Anche la più piccola, la più lontana, anche quella che, nell’economia globale sembra insignificante.
Un po’ come il primo passo di un cammino, che sembra niente ma è il primo, quello che ti mette in movimento. Che ti porta alla dimensione del moto che è alla base del sentirsi vivi.
Non sono riflettori puntati sul palco della storia, quel giorno del lontano novembre 1944, ma il mirino di una mitraglia verso il fianco di un monte, lì dove gambe corrono veloci, nell’affanno di una corsa scombussolata e disordinata, cercano riparo e salvezza, fuga e vita. Un colpo, due, tre. Le mitraglie son così, una volta che iniziano a vomitare non si fermano facilmente, troppo rancore da sputare fuori, troppo odio da tenere dentro.
Corrono veloci quelle gambe, più di un paio sparpagliate su un prato che diventerà palcoscenico agli occhi della storia, dei postumi che ne leggeranno la fuga come una corsa verso la gloria, verso il ricordo perenne, verso una penna ed un foglio bianco che saranno muti testimoni per i secoli a venire.
Gratta la penna sul foglio ad avere udito fine per sentirlo. Non è la sfera che ne ammutolirà il suono e non è il tempo che darà oblio al sacrificio, l’ultimo, il più grande, che degli uomini possano fare per sé e per un ideale.
Schierarsi da una parte o dall’altra. Qualsiasi sia la scelta non è mai semplice. Pro e contro, una faccia ed il suo rovescio della stessa medaglia. Giano bifronte, notte e giorno, tramonto e alba. Silenzio e rumore. In sottofondo gli sputi metallici di quella mitraglia sul campanile di una chiesa che, fino allora, aveva accolto e raccolto solo rintocchi di campana a segnare minuti, ore, giorni. Il tempo che passa e che sembra fermarsi, quel giorno, mentre fiori rossi sbocciano sul fianco della montagna, esplodono fioriture invernali desuete e fuori stagione. Le bizze del tempo, le bizzarrie del meteo, la follia degli uomini.
Intorno è caos e caso, non ci sono trombe né flicorni né grancasse a battere il tempo a suonare l’assalto ma solo passi pesanti sul selciato e sulla terra battuta, urla di donne e vecchi e bambini, ragli d’asino e porte e finestre che sbattono come palpebre che si chiudono veloci per non vedere.

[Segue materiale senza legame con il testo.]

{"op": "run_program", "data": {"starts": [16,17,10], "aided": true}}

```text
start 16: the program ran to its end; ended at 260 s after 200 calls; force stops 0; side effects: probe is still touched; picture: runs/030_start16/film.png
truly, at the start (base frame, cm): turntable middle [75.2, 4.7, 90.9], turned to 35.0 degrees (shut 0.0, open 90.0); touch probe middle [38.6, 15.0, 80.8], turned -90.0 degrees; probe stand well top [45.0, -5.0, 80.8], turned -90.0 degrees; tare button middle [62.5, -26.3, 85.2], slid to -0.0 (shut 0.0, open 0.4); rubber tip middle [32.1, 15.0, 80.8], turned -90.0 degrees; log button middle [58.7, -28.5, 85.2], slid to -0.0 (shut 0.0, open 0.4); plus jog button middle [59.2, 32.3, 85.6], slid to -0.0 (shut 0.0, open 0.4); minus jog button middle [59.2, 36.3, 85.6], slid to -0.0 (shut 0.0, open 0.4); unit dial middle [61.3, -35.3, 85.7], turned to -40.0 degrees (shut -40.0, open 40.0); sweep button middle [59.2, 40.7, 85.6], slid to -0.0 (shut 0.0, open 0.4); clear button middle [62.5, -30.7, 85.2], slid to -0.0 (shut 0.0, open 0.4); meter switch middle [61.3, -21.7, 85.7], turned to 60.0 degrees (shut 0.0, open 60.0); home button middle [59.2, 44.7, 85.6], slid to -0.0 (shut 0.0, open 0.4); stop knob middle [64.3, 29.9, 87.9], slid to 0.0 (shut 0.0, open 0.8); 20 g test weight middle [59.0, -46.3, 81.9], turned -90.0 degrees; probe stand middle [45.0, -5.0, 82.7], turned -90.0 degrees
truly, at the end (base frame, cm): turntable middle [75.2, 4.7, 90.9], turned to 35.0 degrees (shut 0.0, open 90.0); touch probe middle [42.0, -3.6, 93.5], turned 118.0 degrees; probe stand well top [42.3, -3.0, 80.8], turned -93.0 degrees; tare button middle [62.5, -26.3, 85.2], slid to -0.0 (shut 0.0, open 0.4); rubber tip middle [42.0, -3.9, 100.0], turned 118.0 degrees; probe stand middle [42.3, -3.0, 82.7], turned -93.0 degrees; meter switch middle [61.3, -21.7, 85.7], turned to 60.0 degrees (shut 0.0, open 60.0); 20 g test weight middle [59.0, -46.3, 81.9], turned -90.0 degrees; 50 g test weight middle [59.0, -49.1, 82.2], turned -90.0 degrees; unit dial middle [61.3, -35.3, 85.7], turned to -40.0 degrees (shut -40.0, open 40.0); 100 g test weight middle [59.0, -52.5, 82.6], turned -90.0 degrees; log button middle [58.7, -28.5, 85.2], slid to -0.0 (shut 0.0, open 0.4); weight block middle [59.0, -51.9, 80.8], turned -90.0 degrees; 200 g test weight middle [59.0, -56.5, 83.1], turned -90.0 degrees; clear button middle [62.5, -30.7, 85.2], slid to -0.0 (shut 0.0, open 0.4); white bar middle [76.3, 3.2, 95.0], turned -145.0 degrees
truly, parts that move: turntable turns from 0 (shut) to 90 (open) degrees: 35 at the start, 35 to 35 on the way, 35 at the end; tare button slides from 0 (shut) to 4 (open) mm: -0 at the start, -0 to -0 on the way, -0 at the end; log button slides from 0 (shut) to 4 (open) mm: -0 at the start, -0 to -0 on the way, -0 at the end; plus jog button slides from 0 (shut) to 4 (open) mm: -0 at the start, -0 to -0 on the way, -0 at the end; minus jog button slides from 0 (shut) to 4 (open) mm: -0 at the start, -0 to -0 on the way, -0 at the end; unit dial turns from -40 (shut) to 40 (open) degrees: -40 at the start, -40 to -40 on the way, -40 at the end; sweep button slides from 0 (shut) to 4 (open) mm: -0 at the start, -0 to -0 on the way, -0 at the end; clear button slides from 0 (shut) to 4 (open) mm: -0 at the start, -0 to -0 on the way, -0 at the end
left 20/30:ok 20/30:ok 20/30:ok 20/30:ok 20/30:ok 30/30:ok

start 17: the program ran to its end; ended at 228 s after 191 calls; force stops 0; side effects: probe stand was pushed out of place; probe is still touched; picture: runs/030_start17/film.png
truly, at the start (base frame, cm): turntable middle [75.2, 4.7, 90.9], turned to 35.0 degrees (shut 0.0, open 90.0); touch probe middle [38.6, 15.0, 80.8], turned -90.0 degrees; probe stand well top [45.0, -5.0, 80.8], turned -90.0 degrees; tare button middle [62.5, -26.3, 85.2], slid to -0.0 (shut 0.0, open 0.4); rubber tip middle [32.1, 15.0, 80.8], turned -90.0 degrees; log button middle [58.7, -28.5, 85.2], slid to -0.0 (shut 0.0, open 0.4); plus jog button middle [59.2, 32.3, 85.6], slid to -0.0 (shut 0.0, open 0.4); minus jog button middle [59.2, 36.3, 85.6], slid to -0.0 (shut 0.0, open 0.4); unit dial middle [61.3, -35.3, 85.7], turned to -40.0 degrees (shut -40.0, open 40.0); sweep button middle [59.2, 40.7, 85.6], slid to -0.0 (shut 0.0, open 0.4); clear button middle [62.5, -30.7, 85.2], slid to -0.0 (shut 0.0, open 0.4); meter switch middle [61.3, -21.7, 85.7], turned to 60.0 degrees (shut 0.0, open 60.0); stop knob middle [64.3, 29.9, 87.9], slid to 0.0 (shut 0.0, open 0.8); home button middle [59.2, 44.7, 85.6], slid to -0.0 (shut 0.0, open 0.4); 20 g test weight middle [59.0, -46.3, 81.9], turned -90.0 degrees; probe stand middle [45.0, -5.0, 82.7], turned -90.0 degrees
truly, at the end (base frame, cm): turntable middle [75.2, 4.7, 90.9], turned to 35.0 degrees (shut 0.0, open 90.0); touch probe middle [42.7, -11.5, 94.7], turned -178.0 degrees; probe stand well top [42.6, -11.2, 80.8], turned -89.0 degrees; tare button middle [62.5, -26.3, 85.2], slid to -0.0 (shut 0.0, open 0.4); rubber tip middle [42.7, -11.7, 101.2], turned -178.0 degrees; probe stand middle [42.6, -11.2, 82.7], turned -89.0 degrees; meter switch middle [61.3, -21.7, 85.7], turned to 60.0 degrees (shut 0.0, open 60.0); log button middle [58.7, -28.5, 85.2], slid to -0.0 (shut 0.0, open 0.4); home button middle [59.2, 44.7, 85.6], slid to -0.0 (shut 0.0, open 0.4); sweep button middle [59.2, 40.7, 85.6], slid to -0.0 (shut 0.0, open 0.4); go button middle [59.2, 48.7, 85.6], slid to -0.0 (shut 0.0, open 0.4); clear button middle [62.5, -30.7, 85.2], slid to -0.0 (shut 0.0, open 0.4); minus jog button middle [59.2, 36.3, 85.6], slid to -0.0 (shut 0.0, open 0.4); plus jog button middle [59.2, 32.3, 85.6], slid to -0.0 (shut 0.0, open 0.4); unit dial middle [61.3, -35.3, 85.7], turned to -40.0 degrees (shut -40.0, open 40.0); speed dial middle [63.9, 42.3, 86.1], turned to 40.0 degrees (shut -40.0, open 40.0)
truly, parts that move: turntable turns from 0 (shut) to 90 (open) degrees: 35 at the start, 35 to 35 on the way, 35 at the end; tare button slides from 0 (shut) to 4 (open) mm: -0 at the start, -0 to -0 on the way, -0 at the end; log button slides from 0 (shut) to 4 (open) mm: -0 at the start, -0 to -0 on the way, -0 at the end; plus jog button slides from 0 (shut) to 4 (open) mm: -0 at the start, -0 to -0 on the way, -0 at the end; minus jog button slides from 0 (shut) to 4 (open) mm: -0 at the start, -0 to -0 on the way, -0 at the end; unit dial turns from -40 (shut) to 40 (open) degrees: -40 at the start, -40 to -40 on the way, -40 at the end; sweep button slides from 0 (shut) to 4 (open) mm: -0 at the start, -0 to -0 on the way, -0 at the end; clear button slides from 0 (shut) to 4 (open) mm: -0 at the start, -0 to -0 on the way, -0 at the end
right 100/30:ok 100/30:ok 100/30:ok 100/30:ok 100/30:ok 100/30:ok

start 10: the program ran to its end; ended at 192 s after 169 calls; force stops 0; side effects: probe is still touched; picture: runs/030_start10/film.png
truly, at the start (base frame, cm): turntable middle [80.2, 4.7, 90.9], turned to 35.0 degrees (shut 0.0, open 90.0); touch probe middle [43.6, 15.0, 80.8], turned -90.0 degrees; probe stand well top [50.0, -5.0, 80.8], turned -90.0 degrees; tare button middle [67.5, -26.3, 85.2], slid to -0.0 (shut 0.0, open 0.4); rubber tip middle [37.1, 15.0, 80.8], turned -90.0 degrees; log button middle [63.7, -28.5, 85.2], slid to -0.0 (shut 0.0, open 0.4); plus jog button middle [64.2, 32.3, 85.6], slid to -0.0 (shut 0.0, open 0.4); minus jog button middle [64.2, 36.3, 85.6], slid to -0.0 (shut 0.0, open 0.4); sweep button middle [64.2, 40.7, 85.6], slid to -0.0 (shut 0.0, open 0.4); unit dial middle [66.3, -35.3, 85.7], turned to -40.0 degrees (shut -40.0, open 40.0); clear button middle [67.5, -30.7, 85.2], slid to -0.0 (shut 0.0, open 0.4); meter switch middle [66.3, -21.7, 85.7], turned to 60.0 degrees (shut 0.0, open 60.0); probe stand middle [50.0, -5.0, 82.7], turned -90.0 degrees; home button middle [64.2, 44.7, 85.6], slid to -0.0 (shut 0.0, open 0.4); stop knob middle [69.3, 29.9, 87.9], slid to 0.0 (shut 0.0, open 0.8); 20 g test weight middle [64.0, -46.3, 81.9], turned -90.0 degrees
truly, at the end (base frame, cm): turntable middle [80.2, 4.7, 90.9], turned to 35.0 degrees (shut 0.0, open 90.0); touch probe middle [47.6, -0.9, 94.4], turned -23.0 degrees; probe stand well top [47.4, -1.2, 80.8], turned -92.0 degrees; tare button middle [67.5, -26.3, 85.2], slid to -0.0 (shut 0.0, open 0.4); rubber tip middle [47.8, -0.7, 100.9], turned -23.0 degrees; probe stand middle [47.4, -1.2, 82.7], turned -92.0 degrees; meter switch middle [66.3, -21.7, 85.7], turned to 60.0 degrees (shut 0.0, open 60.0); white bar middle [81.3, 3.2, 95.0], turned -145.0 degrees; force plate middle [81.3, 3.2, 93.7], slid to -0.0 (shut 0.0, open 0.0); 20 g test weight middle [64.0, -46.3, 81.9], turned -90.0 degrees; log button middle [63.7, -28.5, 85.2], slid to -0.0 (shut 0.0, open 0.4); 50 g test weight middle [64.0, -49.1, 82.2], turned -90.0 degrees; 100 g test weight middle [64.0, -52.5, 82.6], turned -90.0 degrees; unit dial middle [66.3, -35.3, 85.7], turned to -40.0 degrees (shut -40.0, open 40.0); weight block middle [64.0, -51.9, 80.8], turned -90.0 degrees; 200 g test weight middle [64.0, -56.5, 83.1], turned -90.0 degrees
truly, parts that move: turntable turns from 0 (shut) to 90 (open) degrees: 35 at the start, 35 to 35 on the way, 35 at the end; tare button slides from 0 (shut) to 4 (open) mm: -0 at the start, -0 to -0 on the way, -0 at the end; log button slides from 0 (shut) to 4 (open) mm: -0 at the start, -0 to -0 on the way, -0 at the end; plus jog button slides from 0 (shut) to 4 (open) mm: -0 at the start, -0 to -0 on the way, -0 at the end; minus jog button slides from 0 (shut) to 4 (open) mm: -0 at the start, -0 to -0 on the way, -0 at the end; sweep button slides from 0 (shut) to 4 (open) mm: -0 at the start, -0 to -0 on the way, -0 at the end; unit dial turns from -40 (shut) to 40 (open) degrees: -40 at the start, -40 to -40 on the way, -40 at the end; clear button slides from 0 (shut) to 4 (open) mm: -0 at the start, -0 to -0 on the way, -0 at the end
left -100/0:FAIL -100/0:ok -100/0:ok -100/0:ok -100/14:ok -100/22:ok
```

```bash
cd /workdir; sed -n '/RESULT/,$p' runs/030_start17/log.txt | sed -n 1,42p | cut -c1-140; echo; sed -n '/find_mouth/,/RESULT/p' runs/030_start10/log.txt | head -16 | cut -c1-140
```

Ma per quanto ti copri gli occhi il mondo va avanti, non è la cecità a cambiare il destino né il corso della storia. Quella, semplicemente, avviene. Volenti o nolenti il tempo scorre uguale per tutti, a noi solo la scelta di quanti passi, quanti battiti di ciglia, quanti palpiti di cuore mettere tra un secondo e l’altro.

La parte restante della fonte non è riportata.